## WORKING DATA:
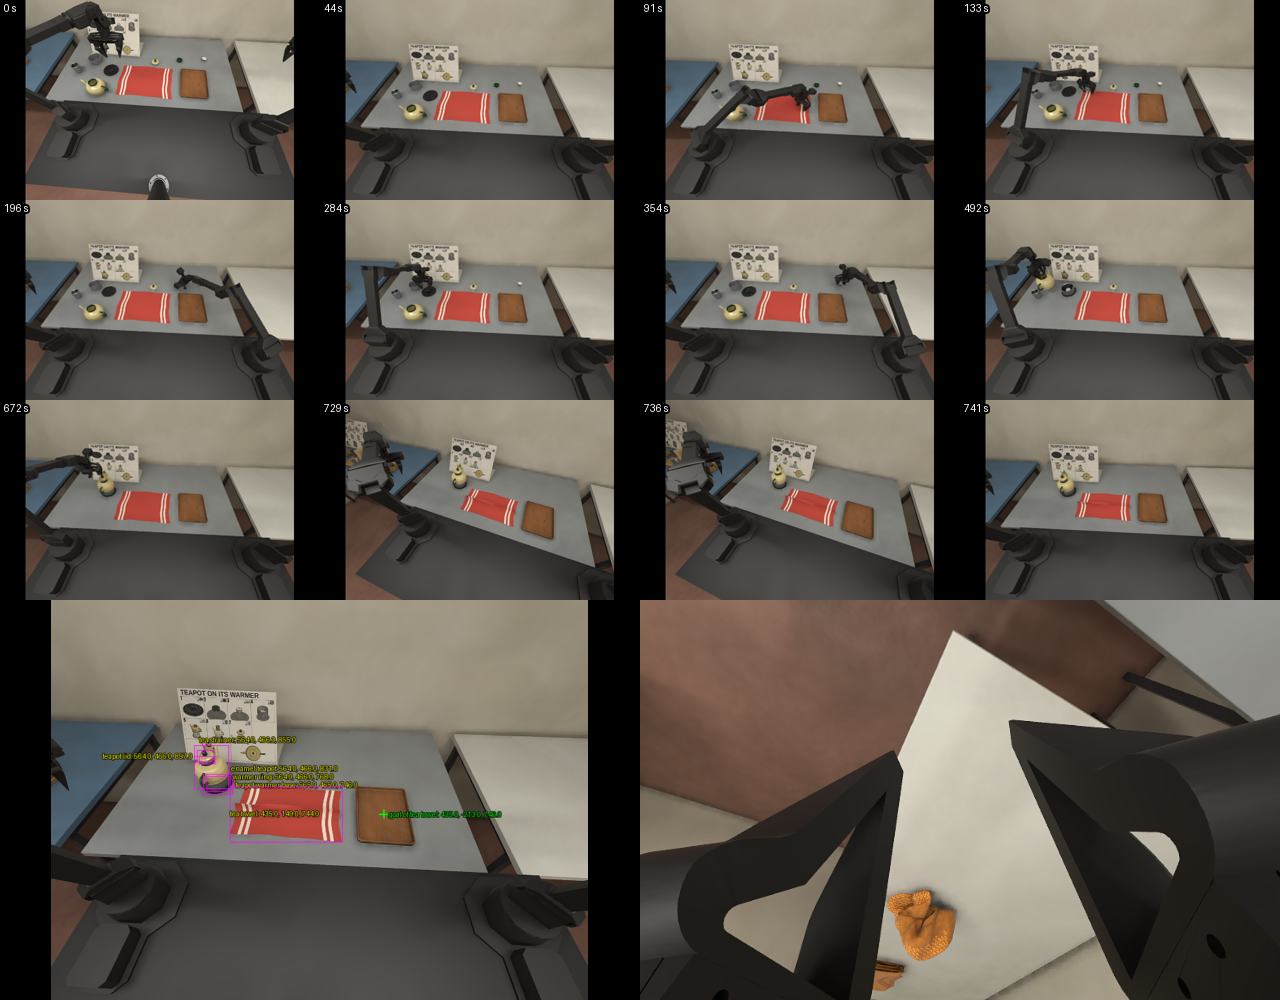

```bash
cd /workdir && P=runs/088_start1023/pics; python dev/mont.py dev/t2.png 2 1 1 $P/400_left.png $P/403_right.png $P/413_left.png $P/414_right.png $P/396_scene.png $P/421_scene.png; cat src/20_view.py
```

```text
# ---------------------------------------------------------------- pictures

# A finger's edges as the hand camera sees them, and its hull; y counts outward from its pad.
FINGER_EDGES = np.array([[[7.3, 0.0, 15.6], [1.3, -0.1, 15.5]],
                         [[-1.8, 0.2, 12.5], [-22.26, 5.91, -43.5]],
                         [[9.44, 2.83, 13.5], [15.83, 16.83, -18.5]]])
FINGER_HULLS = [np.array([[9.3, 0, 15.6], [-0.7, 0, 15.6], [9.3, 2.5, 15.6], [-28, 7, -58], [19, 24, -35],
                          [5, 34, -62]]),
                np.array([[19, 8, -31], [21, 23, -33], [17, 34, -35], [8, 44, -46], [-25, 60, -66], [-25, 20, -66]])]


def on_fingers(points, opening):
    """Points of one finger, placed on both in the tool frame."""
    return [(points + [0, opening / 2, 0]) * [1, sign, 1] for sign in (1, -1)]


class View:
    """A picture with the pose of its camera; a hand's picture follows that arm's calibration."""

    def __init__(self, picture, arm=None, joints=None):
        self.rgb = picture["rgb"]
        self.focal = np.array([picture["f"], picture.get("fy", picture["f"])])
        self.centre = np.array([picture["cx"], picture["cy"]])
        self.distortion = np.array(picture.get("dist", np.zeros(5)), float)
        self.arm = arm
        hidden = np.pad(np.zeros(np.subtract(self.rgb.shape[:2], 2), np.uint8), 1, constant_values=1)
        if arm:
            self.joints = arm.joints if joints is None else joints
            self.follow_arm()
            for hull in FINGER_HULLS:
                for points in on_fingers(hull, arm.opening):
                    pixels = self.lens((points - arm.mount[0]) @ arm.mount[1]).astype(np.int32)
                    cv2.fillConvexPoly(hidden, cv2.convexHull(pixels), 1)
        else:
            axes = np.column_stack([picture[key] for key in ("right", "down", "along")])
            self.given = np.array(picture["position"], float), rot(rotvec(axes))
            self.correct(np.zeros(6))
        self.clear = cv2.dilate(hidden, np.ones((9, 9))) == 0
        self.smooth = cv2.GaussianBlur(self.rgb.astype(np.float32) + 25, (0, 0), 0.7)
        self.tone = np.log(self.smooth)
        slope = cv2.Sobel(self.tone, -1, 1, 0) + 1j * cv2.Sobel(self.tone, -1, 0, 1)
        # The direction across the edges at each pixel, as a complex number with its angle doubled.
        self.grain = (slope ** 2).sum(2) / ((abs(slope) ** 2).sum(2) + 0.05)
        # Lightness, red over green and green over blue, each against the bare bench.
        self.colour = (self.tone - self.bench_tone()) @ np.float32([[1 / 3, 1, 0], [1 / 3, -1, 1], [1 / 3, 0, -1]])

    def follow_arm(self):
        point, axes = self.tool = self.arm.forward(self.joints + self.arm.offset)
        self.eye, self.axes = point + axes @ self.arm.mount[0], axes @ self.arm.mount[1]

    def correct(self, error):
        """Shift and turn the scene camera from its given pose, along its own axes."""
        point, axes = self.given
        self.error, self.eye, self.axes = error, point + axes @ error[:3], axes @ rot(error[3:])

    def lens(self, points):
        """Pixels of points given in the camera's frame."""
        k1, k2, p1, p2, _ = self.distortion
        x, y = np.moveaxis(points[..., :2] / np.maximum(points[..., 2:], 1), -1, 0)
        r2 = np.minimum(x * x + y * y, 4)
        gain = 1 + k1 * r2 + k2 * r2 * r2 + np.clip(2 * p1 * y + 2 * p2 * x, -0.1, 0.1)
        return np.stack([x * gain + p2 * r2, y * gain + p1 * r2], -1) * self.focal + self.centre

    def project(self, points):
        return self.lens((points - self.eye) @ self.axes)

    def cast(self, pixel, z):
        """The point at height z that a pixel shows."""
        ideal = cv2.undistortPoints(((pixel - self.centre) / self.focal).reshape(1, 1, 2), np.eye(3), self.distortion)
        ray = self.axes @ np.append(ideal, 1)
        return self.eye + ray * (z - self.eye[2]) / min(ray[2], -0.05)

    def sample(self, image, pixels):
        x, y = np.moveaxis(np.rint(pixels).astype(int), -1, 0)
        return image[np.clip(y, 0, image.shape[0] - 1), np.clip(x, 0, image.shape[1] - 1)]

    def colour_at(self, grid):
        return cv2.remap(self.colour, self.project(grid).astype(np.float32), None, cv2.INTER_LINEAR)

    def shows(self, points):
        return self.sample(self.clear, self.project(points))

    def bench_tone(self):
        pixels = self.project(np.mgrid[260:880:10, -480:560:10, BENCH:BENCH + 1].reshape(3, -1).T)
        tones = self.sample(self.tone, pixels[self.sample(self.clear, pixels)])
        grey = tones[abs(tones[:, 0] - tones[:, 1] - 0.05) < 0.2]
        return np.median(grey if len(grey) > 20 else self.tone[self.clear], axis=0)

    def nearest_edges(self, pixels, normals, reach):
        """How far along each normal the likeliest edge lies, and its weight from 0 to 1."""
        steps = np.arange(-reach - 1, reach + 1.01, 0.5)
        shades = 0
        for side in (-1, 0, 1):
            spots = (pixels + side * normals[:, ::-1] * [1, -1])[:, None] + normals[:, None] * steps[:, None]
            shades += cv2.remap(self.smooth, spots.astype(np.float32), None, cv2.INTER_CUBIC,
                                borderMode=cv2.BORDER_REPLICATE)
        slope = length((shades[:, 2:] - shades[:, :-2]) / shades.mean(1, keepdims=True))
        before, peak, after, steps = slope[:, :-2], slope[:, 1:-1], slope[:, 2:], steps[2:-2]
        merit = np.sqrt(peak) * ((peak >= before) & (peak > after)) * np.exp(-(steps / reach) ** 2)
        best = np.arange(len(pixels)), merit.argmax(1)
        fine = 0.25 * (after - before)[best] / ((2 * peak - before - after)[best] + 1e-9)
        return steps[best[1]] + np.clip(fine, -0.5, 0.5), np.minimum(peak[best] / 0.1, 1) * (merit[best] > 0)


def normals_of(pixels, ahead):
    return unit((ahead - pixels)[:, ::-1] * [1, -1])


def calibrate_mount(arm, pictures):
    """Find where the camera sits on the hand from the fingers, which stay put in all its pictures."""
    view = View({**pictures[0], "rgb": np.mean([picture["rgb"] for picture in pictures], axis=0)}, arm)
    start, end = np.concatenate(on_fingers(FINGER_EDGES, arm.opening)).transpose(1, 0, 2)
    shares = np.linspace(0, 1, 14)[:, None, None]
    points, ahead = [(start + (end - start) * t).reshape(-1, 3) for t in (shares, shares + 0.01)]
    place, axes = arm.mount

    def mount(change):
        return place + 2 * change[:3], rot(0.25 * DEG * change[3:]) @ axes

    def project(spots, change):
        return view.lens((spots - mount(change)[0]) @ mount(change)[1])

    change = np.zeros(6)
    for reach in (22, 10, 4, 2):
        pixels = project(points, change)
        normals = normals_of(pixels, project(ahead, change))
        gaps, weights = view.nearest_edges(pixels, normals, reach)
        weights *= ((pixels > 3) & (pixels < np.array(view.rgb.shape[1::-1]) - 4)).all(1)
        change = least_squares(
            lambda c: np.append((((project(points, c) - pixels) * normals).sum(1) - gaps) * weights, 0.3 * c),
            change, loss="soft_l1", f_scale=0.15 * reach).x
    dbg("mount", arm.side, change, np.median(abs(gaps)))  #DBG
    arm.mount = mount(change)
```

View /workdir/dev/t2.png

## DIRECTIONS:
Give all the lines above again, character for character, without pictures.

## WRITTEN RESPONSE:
```bash
cd /workdir && P=runs/088_start1023/pics; python dev/mont.py dev/t2.png 2 1 1 $P/400_left.png $P/403_right.png $P/413_left.png $P/414_right.png $P/396_scene.png $P/421_scene.png; cat src/20_view.py
```

```text
# ---------------------------------------------------------------- pictures

# A finger's edges as the hand camera sees them, and its hull; y counts outward from its pad.
FINGER_EDGES = np.array([[[7.3, 0.0, 15.6], [1.3, -0.1, 15.5]],
                         [[-1.8, 0.2, 12.5], [-22.26, 5.91, -43.5]],
                         [[9.44, 2.83, 13.5], [15.83, 16.83, -18.5]]])
FINGER_HULLS = [np.array([[9.3, 0, 15.6], [-0.7, 0, 15.6], [9.3, 2.5, 15.6], [-28, 7, -58], [19, 24, -35],
                          [5, 34, -62]]),
                np.array([[19, 8, -31], [21, 23, -33], [17, 34, -35], [8, 44, -46], [-25, 60, -66], [-25, 20, -66]])]


def on_fingers(points, opening):
    """Points of one finger, placed on both in the tool frame."""
    return [(points + [0, opening / 2, 0]) * [1, sign, 1] for sign in (1, -1)]


class View:
    """A picture with the pose of its camera; a hand's picture follows that arm's calibration."""

    def __init__(self, picture, arm=None, joints=None):
        self.rgb = picture["rgb"]
        self.focal = np.array([picture["f"], picture.get("fy", picture["f"])])
        self.centre = np.array([picture["cx"], picture["cy"]])
        self.distortion = np.array(picture.get("dist", np.zeros(5)), float)
        self.arm = arm
        hidden = np.pad(np.zeros(np.subtract(self.rgb.shape[:2], 2), np.uint8), 1, constant_values=1)
        if arm:
            self.joints = arm.joints if joints is None else joints
            self.follow_arm()
            for hull in FINGER_HULLS:
                for points in on_fingers(hull, arm.opening):
                    pixels = self.lens((points - arm.mount[0]) @ arm.mount[1]).astype(np.int32)
                    cv2.fillConvexPoly(hidden, cv2.convexHull(pixels), 1)
        else:
            axes = np.column_stack([picture[key] for key in ("right", "down", "along")])
            self.given = np.array(picture["position"], float), rot(rotvec(axes))
            self.correct(np.zeros(6))
        self.clear = cv2.dilate(hidden, np.ones((9, 9))) == 0
        self.smooth = cv2.GaussianBlur(self.rgb.astype(np.float32) + 25, (0, 0), 0.7)
        self.tone = np.log(self.smooth)
        slope = cv2.Sobel(self.tone, -1, 1, 0) + 1j * cv2.Sobel(self.tone, -1, 0, 1)
        # The direction across the edges at each pixel, as a complex number with its angle doubled.
        self.grain = (slope ** 2).sum(2) / ((abs(slope) ** 2).sum(2) + 0.05)
        # Lightness, red over green and green over blue, each against the bare bench.
        self.colour = (self.tone - self.bench_tone()) @ np.float32([[1 / 3, 1, 0], [1 / 3, -1, 1], [1 / 3, 0, -1]])

    def follow_arm(self):
        point, axes = self.tool = self.arm.forward(self.joints + self.arm.offset)
        self.eye, self.axes = point + axes @ self.arm.mount[0], axes @ self.arm.mount[1]

    def correct(self, error):
        """Shift and turn the scene camera from its given pose, along its own axes."""
        point, axes = self.given
        self.error, self.eye, self.axes = error, point + axes @ error[:3], axes @ rot(error[3:])

    def lens(self, points):
        """Pixels of points given in the camera's frame."""
        k1, k2, p1, p2, _ = self.distortion
        x, y = np.moveaxis(points[..., :2] / np.maximum(points[..., 2:], 1), -1, 0)
        r2 = np.minimum(x * x + y * y, 4)
        gain = 1 + k1 * r2 + k2 * r2 * r2 + np.clip(2 * p1 * y + 2 * p2 * x, -0.1, 0.1)
        return np.stack([x * gain + p2 * r2, y * gain + p1 * r2], -1) * self.focal + self.centre

    def project(self, points):
        return self.lens((points - self.eye) @ self.axes)

    def cast(self, pixel, z):
        """The point at height z that a pixel shows."""
        ideal = cv2.undistortPoints(((pixel - self.centre) / self.focal).reshape(1, 1, 2), np.eye(3), self.distortion)
        ray = self.axes @ np.append(ideal, 1)
        return self.eye + ray * (z - self.eye[2]) / min(ray[2], -0.05)

    def sample(self, image, pixels):
        x, y = np.moveaxis(np.rint(pixels).astype(int), -1, 0)
        return image[np.clip(y, 0, image.shape[0] - 1), np.clip(x, 0, image.shape[1] - 1)]

    def colour_at(self, grid):
        return cv2.remap(self.colour, self.project(grid).astype(np.float32), None, cv2.INTER_LINEAR)

    def shows(self, points):
        return self.sample(self.clear, self.project(points))

    def bench_tone(self):
        pixels = self.project(np.mgrid[260:880:10, -480:560:10, BENCH:BENCH + 1].reshape(3, -1).T)
        tones = self.sample(self.tone, pixels[self.sample(self.clear, pixels)])
        grey = tones[abs(tones[:, 0] - tones[:, 1] - 0.05) < 0.2]
        return np.median(grey if len(grey) > 20 else self.tone[self.clear], axis=0)

    def nearest_edges(self, pixels, normals, reach):
        """How far along each normal the likeliest edge lies, and its weight from 0 to 1."""
        steps = np.arange(-reach - 1, reach + 1.01, 0.5)
        shades = 0
        for side in (-1, 0, 1):
            spots = (pixels + side * normals[:, ::-1] * [1, -1])[:, None] + normals[:, None] * steps[:, None]
            shades += cv2.remap(self.smooth, spots.astype(np.float32), None, cv2.INTER_CUBIC,
                                borderMode=cv2.BORDER_REPLICATE)
        slope = length((shades[:, 2:] - shades[:, :-2]) / shades.mean(1, keepdims=True))
        before, peak, after, steps = slope[:, :-2], slope[:, 1:-1], slope[:, 2:], steps[2:-2]
        merit = np.sqrt(peak) * ((peak >= before) & (peak > after)) * np.exp(-(steps / reach) ** 2)
        best = np.arange(len(pixels)), merit.argmax(1)
        fine = 0.25 * (after - before)[best] / ((2 * peak - before - after)[best] + 1e-9)
        return steps[best[1]] + np.clip(fine, -0.5, 0.5), np.minimum(peak[best] / 0.1, 1) * (merit[best] > 0)


def normals_of(pixels, ahead):
    return unit((ahead - pixels)[:, ::-1] * [1, -1])


def calibrate_mount(arm, pictures):
    """Find where the camera sits on the hand from the fingers, which stay put in all its pictures."""
    view = View({**pictures[0], "rgb": np.mean([picture["rgb"] for picture in pictures], axis=0)}, arm)
    start, end = np.concatenate(on_fingers(FINGER_EDGES, arm.opening)).transpose(1, 0, 2)
    shares = np.linspace(0, 1, 14)[:, None, None]
    points, ahead = [(start + (end - start) * t).reshape(-1, 3) for t in (shares, shares + 0.01)]
    place, axes = arm.mount

    def mount(change):
        return place + 2 * change[:3], rot(0.25 * DEG * change[3:]) @ axes

    def project(spots, change):
        return view.lens((spots - mount(change)[0]) @ mount(change)[1])

    change = np.zeros(6)
    for reach in (22, 10, 4, 2):
        pixels = project(points, change)
        normals = normals_of(pixels, project(ahead, change))
        gaps, weights = view.nearest_edges(pixels, normals, reach)
        weights *= ((pixels > 3) & (pixels < np.array(view.rgb.shape[1::-1]) - 4)).all(1)
        change = least_squares(
            lambda c: np.append((((project(points, c) - pixels) * normals).sum(1) - gaps) * weights, 0.3 * c),
            change, loss="soft_l1", f_scale=0.15 * reach).x
    dbg("mount", arm.side, change, np.median(abs(gaps)))  #DBG
    arm.mount = mount(change)
```

View /workdir/dev/t2.png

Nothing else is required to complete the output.